I would never claim that the financial dependence of what is euphemistically called “the conservative foundation community” on neoconservative-filtered funding was the only reason that the neocons ascended to power. But it certainly helped, particularly when Kristol and his friends poured money into struggling magazines and debt-ridden think-tanks in return for the modest assurance they would advocate for their donors. I am also not suggesting that everyone who received funding from neocon sources behaved dishonorably. If this funding had been made available to me (which it never was), I would have taken it gladly.
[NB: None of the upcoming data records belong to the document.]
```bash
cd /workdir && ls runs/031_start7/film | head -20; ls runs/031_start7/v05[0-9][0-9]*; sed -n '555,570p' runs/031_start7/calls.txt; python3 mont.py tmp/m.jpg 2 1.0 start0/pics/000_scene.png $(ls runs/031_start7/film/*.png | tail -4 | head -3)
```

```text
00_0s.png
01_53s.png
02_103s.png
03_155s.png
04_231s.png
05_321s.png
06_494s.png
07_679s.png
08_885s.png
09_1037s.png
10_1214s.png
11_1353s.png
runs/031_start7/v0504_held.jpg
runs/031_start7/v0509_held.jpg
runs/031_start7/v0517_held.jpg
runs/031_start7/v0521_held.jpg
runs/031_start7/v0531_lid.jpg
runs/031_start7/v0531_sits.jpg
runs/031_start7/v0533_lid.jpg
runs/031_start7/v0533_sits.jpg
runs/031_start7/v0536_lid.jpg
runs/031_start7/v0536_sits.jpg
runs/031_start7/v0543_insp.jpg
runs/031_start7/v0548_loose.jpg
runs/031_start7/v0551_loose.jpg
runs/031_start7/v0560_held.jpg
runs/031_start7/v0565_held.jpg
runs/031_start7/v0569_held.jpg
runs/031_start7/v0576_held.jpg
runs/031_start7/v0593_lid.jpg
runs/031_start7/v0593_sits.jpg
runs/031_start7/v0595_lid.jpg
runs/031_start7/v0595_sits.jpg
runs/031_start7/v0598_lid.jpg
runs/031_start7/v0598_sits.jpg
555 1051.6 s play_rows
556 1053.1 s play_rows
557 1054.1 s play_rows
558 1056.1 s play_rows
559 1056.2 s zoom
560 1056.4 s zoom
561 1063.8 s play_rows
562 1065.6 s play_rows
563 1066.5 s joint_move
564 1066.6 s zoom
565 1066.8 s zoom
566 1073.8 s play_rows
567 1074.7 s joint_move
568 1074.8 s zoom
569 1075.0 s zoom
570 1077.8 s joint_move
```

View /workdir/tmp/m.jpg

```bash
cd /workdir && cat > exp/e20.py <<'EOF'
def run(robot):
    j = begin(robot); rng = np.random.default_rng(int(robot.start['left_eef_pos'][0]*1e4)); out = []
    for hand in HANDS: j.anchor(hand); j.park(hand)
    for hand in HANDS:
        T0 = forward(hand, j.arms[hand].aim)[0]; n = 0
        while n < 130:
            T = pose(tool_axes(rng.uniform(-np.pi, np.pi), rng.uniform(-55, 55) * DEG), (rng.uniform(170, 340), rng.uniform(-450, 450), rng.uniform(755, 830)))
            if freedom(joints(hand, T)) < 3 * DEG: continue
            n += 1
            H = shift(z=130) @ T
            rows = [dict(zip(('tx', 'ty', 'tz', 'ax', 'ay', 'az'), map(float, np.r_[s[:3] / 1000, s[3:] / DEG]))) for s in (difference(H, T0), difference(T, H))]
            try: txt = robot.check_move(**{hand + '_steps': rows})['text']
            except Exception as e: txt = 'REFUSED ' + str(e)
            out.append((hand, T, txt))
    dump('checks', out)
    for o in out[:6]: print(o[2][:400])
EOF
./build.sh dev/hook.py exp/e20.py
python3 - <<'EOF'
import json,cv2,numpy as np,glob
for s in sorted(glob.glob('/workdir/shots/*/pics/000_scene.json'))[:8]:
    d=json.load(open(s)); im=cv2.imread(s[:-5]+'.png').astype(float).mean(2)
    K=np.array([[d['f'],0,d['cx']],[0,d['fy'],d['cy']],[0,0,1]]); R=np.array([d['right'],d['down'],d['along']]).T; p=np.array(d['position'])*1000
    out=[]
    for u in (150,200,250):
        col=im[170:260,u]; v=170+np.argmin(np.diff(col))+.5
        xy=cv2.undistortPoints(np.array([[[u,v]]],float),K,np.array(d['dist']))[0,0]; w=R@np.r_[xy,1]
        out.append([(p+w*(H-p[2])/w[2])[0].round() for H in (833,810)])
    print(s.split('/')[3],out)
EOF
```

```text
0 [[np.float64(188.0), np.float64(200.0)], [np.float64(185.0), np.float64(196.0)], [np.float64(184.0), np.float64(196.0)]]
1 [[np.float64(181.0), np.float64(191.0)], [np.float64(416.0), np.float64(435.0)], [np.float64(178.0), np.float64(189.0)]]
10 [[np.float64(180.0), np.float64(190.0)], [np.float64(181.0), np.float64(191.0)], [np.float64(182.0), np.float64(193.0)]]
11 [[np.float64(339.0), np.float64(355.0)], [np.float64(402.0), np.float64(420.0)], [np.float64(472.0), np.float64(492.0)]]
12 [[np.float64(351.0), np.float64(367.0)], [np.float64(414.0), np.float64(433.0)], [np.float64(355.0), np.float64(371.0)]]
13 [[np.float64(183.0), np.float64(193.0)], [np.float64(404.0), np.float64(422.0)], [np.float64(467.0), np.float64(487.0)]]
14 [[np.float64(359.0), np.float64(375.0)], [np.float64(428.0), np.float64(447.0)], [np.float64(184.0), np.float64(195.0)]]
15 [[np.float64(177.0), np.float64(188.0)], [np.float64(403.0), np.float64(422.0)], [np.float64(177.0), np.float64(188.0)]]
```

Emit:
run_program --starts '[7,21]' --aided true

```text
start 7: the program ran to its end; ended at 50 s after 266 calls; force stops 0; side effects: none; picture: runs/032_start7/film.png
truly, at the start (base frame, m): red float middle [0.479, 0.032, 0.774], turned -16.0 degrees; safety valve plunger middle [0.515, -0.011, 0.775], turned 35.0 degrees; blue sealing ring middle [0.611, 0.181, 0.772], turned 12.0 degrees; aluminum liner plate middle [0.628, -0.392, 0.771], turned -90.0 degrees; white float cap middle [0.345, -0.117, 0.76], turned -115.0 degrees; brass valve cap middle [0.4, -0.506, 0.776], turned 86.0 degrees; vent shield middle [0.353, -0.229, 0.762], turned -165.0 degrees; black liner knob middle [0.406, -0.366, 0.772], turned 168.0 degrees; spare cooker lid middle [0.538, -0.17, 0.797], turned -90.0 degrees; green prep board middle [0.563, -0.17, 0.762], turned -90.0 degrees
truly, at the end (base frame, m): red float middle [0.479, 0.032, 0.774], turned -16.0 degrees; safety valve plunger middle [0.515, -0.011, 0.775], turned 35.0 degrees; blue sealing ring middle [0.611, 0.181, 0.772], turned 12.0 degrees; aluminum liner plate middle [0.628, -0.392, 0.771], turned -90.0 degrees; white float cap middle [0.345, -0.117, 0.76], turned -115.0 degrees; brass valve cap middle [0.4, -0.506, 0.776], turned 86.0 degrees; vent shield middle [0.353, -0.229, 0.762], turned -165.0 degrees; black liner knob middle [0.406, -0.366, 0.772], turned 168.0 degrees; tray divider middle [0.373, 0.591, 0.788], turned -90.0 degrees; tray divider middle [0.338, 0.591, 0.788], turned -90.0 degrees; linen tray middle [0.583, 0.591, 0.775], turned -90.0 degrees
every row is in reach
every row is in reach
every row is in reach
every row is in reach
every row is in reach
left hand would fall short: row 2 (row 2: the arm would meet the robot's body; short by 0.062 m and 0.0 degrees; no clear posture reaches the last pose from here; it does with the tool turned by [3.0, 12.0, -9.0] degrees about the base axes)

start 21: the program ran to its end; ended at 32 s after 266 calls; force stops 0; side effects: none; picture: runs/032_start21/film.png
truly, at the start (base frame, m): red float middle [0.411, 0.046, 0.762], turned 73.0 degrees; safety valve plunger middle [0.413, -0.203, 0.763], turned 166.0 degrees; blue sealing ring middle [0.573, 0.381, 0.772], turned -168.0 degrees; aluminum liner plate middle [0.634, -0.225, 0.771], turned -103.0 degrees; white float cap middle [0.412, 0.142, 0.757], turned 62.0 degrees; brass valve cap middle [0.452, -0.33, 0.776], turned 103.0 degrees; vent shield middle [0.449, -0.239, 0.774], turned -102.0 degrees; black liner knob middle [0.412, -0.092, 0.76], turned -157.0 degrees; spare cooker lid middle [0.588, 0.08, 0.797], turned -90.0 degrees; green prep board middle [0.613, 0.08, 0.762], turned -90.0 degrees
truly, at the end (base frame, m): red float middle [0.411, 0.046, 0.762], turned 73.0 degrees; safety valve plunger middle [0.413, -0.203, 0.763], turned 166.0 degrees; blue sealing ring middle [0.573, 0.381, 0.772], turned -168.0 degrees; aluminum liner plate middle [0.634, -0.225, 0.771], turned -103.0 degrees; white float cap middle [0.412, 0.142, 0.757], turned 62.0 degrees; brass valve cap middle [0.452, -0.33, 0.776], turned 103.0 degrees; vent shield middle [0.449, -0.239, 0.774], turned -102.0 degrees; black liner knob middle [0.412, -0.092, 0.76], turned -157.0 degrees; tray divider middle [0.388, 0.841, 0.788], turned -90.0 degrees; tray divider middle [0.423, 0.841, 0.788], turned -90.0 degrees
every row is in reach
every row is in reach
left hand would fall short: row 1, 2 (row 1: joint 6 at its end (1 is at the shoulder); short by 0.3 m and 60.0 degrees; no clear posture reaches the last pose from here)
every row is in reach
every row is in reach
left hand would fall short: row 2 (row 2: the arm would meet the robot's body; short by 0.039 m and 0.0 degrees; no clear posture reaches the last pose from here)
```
But there are certain connections that are too obvious to be ignored. In the 1960s and 1970s, NR was running deep in the red and had to be pulled back from the precipice every few months by infusions of WFB’s family wealth and by desperate appeals for donations. Now Rich and his friends seem awash in dollars and have a well-paid staff. Shall we ask where the added funds were generated? I doubt that most of this cash is coming from an expanded subscription list or from selling cruise tickets to NR– fans. Although I wouldn’t put myself through the inconvenience of updating my study of the late 1980s, I’m sure that an enterprising young researcher would have fun discovering who gives money to whom in the conservative establishment.
One might also note the continuing, close alliance between the conservative establishment and the establishment GOP. Presumably by sticking with the never-Trump former presidential candidates, Guy, Rich and the other “conservative” publicists are winning new credits as party loyalists, and without a doubt, they’ll be richly rewarded if the losers manage a comeback. What I’m excluding from consideration is the less complimentary explanation for the persistence of the never-Trumpers that Newt Gingrich put forward last week. When asked by Sean Hannity why the never-Trump journalists go on slimming Trump, Newt responded perhaps flippantly: “because they’re all deranged.” A focus on the money trail may yield a more satisfactory answer than investigating mental illness. It is not only the Democratic nominee but Rich and his fellow-never-Trumpers who may be corrupt as well as boring.